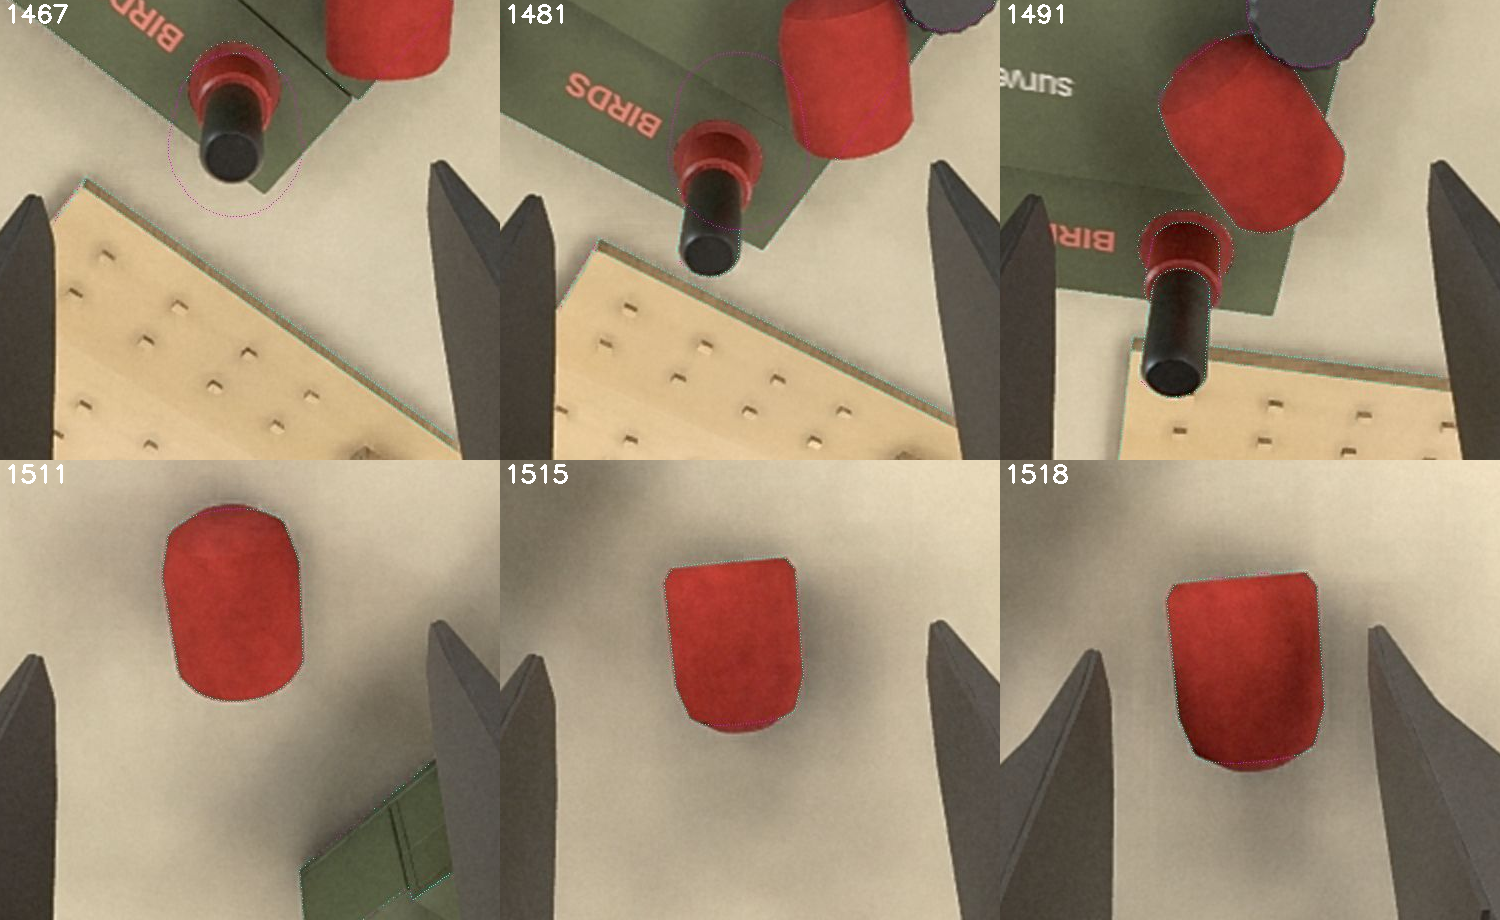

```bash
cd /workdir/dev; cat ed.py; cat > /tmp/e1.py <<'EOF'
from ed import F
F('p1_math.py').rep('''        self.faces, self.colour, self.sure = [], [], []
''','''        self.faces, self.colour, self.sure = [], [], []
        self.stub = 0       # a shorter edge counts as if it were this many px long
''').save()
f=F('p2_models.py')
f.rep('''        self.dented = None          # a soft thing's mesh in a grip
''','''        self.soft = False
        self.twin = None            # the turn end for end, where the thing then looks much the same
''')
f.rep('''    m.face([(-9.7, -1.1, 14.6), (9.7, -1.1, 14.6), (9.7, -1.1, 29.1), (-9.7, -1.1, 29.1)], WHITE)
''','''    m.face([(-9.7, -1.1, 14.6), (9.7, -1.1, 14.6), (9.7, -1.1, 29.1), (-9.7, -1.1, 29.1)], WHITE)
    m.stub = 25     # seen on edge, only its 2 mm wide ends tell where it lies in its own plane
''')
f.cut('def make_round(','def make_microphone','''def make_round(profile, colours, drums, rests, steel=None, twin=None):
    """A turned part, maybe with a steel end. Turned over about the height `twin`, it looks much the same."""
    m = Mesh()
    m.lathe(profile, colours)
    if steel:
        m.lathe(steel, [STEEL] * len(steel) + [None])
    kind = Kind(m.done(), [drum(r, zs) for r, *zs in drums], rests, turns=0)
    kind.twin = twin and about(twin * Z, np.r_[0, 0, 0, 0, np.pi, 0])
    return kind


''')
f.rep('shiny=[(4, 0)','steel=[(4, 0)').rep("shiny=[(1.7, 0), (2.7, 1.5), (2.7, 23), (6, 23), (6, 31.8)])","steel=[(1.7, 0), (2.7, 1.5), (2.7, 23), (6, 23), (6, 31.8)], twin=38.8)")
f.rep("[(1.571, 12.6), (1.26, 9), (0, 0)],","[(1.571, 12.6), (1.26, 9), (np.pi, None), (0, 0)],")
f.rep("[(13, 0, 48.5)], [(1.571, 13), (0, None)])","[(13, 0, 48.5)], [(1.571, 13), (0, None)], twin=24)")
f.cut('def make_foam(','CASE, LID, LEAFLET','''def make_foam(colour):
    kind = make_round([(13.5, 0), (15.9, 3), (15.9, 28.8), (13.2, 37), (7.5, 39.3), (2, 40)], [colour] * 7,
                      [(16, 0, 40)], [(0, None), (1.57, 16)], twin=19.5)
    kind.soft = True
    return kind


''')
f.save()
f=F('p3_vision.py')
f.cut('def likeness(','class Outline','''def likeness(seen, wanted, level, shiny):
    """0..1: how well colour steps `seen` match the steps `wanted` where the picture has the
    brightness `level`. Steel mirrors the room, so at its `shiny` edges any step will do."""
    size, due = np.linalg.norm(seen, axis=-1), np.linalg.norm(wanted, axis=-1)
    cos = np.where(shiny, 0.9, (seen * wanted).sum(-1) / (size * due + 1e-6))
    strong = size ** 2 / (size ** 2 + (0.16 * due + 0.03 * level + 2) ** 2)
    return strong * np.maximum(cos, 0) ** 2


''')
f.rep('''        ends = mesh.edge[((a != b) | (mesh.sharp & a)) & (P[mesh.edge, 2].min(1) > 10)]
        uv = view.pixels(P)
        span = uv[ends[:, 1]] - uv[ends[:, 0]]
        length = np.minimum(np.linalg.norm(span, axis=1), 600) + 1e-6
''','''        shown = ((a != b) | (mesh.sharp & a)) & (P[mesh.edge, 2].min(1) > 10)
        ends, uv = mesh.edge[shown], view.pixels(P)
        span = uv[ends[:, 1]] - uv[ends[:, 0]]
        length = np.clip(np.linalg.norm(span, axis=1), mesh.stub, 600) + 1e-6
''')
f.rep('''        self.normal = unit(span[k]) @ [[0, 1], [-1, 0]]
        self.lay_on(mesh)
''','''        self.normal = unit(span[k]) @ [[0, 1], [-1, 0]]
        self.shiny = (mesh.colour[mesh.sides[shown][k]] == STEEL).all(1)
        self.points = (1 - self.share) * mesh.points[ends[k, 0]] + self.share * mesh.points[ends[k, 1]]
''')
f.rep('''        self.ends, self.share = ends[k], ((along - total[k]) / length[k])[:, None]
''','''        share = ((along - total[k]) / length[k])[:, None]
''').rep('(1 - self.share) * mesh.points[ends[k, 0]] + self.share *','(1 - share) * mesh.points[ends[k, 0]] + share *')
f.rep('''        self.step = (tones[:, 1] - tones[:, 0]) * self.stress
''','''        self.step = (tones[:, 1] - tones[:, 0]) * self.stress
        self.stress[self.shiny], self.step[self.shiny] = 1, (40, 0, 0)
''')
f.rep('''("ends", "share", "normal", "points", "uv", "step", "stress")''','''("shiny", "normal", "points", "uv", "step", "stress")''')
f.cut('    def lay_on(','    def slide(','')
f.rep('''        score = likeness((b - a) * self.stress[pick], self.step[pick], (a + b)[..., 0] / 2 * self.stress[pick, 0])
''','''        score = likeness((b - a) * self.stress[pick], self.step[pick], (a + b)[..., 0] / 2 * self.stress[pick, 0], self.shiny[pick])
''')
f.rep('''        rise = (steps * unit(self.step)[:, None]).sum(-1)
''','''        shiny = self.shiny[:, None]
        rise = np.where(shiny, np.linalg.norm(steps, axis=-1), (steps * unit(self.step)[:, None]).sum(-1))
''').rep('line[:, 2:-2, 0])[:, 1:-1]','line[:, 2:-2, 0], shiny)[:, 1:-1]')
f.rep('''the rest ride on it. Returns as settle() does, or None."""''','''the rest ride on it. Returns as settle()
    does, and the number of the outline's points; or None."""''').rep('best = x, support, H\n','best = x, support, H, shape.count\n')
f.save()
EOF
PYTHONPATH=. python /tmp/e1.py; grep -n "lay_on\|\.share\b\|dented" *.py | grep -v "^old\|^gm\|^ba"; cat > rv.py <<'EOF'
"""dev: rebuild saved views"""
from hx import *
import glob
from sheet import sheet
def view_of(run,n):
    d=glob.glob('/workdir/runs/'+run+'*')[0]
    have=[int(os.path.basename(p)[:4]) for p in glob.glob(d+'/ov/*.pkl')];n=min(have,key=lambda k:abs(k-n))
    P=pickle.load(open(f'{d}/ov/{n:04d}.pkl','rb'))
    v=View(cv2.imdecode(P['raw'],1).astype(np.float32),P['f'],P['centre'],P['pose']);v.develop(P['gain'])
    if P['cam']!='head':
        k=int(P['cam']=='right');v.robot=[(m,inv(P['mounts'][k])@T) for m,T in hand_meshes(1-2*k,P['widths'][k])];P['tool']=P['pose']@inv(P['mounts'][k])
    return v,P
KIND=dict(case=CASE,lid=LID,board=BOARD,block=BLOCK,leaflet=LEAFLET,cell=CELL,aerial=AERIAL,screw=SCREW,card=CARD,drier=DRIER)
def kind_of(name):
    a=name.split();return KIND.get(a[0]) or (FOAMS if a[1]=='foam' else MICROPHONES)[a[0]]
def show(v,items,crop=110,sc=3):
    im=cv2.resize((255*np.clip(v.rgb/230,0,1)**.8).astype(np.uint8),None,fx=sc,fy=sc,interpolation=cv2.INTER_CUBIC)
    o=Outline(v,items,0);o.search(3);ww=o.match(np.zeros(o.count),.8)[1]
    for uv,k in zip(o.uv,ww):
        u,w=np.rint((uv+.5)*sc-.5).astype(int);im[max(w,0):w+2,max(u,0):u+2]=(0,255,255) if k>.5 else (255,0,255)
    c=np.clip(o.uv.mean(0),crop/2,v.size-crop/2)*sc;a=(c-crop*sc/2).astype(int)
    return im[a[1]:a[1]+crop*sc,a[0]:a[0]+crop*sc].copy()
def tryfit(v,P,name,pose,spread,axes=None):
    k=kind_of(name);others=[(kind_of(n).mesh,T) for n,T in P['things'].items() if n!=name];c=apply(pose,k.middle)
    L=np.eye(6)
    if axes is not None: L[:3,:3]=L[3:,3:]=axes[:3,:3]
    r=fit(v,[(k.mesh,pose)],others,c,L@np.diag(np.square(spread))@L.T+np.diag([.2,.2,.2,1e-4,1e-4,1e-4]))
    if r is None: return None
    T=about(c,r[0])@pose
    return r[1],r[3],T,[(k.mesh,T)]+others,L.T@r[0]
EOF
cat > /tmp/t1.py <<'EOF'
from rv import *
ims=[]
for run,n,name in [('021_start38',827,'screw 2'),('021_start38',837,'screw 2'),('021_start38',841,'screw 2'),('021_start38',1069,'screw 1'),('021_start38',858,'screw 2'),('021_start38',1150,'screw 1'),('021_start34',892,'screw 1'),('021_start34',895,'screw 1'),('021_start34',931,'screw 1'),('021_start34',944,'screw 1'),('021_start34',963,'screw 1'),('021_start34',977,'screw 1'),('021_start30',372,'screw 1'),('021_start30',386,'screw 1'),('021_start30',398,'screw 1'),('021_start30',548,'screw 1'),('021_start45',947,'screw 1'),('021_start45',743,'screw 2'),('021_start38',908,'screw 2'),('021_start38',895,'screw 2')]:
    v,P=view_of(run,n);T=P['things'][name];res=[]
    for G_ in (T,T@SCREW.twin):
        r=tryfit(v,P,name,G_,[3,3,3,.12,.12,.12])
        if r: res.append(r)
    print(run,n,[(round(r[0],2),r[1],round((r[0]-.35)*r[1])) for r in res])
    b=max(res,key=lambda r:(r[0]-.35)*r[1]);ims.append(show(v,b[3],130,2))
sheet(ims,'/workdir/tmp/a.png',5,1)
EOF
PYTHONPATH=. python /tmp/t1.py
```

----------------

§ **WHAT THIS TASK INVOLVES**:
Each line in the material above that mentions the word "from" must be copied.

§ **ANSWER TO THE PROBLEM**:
from ed import F
from hx import *
from sheet import sheet
from rv import *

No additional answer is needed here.